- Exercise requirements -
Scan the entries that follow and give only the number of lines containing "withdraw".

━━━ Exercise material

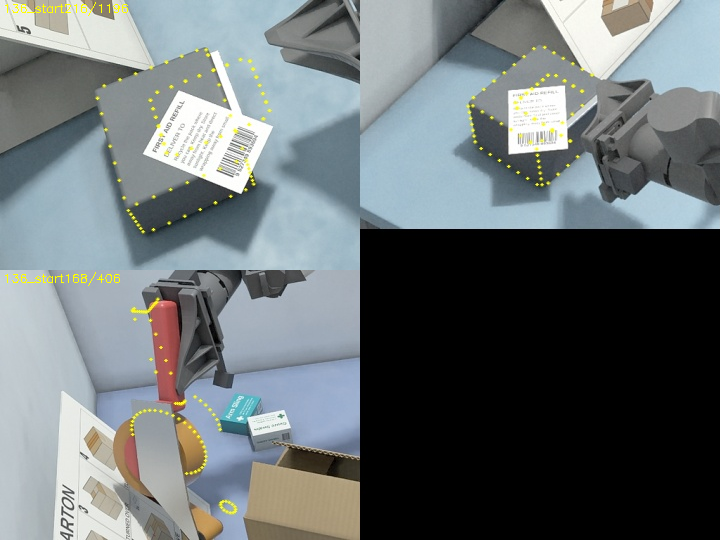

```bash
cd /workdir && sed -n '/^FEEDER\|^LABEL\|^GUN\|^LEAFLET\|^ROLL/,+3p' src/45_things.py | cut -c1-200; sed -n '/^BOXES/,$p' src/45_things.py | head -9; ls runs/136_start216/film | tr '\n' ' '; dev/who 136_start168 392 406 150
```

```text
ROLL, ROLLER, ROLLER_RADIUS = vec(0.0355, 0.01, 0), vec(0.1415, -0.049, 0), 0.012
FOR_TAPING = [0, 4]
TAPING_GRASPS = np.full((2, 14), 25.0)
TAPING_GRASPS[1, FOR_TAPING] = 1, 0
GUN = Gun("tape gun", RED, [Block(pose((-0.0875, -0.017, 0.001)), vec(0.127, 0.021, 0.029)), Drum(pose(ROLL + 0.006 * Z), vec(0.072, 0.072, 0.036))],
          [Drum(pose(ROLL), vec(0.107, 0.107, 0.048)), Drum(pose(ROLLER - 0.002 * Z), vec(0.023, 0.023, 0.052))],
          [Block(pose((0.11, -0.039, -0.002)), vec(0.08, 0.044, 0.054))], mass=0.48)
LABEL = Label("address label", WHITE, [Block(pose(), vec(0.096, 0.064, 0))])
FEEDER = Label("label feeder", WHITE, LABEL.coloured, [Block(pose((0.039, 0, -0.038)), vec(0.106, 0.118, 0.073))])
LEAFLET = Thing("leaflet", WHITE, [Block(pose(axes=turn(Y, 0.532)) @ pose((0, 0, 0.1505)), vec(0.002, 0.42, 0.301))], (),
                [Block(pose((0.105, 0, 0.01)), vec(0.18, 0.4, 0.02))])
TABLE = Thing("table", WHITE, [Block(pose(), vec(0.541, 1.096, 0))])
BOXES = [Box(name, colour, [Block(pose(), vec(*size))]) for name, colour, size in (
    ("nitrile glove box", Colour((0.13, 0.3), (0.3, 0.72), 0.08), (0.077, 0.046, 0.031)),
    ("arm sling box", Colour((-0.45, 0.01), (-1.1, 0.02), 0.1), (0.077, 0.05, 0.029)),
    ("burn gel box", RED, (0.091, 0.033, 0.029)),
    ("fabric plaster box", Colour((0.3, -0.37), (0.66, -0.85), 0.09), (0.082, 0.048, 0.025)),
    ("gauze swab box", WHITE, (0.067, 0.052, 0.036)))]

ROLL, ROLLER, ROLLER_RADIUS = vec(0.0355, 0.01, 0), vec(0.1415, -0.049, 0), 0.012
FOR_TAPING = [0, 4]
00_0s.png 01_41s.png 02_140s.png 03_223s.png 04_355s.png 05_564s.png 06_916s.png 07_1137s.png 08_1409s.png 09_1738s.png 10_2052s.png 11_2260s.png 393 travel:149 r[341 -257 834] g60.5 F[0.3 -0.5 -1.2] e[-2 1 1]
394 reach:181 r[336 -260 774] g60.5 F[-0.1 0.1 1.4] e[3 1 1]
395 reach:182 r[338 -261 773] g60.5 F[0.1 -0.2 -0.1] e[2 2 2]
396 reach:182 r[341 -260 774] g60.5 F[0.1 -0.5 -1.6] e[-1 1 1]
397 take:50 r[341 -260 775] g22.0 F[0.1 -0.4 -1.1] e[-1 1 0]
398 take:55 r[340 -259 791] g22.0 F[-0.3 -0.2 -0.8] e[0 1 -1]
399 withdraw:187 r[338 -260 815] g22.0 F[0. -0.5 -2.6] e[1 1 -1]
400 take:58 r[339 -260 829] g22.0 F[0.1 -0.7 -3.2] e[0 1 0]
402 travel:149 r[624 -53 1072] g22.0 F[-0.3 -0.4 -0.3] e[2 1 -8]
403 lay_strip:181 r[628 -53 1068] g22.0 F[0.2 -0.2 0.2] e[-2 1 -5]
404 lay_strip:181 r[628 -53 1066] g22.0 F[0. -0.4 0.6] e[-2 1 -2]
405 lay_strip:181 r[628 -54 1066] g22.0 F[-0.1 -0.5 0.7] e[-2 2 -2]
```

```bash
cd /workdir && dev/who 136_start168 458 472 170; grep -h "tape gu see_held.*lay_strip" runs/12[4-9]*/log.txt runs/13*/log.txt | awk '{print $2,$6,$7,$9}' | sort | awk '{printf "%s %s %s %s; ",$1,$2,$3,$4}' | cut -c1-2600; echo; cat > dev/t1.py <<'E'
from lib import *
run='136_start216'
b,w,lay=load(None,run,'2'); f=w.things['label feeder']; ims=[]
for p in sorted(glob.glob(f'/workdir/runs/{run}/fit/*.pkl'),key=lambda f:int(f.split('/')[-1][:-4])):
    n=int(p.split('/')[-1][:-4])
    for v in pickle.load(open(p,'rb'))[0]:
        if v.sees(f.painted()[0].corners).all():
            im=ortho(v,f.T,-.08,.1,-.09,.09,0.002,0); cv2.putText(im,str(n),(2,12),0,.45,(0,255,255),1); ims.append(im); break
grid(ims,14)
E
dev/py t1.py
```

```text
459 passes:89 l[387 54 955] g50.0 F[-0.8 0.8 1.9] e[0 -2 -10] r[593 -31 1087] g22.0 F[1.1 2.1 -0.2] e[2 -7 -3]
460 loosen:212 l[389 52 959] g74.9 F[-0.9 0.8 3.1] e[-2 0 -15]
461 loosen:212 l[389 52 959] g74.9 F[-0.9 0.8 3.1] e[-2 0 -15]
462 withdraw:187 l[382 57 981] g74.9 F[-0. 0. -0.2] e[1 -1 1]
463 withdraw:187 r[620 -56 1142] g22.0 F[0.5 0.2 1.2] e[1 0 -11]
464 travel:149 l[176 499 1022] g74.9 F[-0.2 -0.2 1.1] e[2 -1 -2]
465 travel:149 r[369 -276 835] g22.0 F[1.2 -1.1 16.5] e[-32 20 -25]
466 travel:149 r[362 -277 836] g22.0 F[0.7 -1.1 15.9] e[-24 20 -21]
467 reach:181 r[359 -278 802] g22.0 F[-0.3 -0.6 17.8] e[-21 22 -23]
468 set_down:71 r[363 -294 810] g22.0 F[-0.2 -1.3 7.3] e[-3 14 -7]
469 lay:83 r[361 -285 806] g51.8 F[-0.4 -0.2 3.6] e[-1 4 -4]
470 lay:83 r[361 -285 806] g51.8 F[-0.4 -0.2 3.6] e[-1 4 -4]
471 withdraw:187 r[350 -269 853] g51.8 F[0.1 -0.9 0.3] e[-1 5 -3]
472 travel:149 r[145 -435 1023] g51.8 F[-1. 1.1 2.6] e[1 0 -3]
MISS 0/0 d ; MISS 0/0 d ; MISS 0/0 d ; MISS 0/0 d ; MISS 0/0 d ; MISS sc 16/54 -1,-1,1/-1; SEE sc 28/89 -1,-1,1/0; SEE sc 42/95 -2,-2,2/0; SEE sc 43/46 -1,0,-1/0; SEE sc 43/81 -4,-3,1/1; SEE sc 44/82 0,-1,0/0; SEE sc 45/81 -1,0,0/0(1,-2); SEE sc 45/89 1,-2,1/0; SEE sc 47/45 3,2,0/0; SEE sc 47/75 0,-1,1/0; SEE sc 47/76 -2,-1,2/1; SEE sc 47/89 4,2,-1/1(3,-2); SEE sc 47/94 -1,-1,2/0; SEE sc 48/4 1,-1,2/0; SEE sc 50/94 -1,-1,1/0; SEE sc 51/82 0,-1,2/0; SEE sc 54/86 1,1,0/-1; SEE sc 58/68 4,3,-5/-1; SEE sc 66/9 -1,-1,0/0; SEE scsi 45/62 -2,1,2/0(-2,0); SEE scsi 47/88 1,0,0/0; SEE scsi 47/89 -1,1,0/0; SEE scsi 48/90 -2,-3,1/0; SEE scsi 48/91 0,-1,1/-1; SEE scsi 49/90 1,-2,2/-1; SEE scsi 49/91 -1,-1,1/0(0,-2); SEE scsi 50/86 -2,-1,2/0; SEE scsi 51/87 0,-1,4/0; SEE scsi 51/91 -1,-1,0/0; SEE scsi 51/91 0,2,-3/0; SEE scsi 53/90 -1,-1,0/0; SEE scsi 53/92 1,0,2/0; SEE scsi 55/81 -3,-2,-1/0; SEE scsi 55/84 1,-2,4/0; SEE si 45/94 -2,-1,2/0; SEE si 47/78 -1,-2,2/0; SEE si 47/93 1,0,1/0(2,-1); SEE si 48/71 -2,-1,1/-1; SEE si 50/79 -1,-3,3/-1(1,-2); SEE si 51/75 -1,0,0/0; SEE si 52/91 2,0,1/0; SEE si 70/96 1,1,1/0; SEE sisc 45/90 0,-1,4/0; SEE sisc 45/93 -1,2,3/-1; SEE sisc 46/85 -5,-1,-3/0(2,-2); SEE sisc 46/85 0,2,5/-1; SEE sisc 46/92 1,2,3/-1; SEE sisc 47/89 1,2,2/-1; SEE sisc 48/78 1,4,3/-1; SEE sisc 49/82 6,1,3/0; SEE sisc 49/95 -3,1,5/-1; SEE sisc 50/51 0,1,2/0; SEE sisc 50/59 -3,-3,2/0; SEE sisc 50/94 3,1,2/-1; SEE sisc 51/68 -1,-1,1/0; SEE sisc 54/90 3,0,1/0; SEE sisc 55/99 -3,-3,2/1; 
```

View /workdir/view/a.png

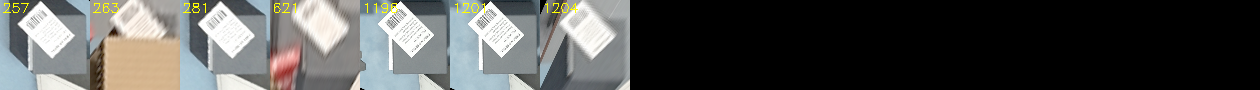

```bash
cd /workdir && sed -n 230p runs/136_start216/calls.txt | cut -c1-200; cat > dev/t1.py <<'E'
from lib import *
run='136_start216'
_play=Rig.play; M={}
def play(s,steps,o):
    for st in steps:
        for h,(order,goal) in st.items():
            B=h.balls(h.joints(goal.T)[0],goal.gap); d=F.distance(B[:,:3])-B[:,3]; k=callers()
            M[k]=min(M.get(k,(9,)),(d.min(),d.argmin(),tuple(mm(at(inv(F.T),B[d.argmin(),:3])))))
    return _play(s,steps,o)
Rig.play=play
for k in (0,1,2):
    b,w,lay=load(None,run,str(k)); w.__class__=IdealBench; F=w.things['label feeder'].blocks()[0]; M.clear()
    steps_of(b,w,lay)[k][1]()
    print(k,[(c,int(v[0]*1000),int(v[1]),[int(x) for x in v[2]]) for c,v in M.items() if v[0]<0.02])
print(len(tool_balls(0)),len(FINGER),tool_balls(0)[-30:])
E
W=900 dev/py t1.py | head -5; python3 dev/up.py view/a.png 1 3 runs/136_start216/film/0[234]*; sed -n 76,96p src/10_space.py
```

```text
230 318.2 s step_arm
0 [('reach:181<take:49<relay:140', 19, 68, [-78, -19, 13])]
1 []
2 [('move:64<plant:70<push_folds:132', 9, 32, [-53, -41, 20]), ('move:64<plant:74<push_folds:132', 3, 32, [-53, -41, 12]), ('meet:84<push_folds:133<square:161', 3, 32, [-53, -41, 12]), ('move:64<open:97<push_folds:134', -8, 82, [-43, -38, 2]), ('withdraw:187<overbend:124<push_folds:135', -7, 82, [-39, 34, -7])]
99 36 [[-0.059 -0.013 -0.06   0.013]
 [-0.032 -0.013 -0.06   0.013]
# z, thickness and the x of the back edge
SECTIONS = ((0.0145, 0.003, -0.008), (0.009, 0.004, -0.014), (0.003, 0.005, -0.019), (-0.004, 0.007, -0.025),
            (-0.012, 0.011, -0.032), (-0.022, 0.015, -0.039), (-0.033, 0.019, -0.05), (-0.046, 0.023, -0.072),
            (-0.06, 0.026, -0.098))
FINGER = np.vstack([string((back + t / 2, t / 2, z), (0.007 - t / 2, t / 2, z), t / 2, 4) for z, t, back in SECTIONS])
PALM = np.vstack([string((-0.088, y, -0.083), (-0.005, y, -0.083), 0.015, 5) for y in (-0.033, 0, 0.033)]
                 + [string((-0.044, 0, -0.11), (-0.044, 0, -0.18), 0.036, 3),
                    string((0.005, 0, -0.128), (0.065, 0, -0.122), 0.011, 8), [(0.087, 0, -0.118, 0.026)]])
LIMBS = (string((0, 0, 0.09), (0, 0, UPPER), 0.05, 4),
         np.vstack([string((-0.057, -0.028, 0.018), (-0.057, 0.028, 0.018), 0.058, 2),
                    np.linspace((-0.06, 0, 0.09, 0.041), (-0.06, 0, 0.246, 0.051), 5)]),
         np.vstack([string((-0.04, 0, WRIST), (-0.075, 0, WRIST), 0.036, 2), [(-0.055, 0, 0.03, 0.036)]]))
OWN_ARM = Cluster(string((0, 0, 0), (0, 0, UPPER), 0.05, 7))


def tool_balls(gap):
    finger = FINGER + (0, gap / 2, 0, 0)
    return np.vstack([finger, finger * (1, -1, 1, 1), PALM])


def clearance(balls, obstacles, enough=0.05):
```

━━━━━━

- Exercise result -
5